On second glance, I realized that Susan Wood was older than I’d first thought. She looked to be in her mid – to late twenties, with auburn hair in a shoulder-length blunt cut. She wore jeans and an open white shirt with rolled-up sleeves over a T-shirt. That was how I should dress if I wanted to fit in. On second thought, scratch that. With my body, it was easy to look chubby rather than curvaceous. I would stick to Ralph Lauren. My body needed Ralph almost as much as it needed caffeine.
“Susan, why don’t you join the others? I’m sure I don’t have to introduce you. I’ll be right back.” I dashed upstairs and retrieved the fan from my bedroom, making a mental note to buy a couple more before the next meeting. When I returned to the front room, Marnie and Jenny were chatting away like old friends—which, for all I knew, they might well have been.

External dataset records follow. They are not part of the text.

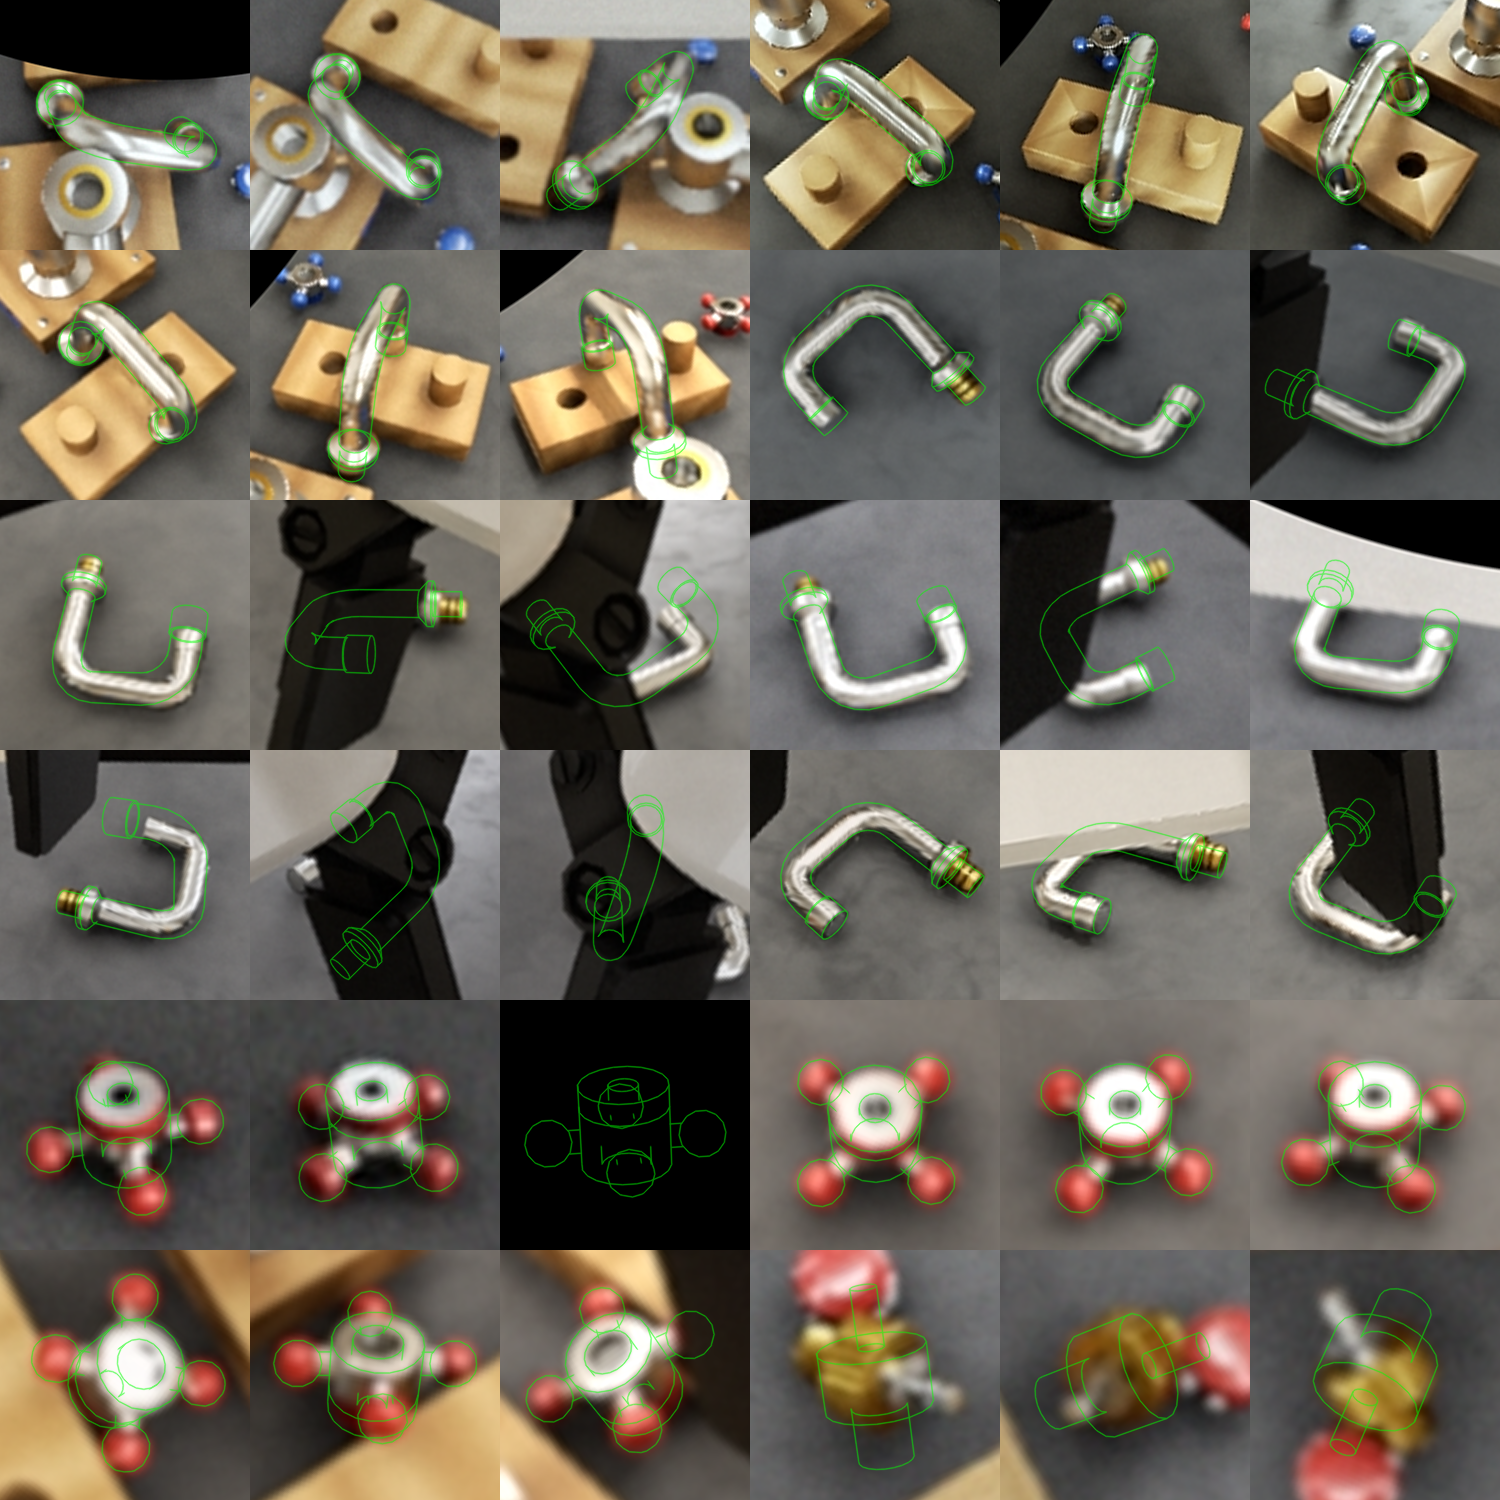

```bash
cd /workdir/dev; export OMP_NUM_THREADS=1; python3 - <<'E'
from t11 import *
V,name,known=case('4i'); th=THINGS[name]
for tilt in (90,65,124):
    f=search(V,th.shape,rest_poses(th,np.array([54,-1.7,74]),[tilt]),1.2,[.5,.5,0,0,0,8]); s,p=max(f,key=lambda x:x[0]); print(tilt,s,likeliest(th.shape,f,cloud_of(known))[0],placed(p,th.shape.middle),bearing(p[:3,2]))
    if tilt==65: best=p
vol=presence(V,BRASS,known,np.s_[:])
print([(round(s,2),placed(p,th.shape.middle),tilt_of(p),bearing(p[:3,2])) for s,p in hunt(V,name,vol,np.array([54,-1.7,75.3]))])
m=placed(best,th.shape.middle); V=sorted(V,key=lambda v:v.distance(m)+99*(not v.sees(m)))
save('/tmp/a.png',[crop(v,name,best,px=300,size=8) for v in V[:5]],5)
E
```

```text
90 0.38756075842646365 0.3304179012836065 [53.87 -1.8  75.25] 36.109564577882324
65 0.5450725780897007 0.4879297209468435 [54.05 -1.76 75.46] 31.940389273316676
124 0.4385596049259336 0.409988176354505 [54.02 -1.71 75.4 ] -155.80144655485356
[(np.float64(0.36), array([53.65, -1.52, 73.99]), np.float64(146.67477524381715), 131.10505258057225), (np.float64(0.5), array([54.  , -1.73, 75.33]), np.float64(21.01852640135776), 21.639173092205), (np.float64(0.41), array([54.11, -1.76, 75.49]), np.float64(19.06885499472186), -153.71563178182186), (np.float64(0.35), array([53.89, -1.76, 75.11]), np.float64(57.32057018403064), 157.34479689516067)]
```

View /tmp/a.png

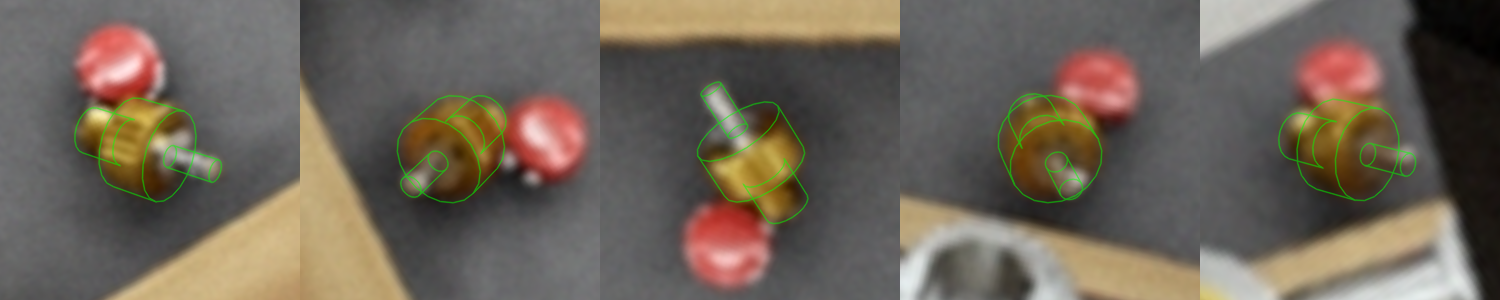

With excitement I heard the bell jingle again, but my cheer ebbed when a man walked in. He was tall and handsome in a business sort of way, in his late thirties to early forties and wearing a gray suit and tie. Surely he was not here for weaving. Everyone grew silent as they turned to stare.
He closed the door behind him and scowled. “Is this the place for the charity weaving group?”
“Yes, it is.” I set the fan on the floor. “Are you here to join the group?”
“What else would I be doing here?” he grumbled, looking about as pleased as a bear in a trap.
I sensed trouble. Why was it that every group had to have at least one churl?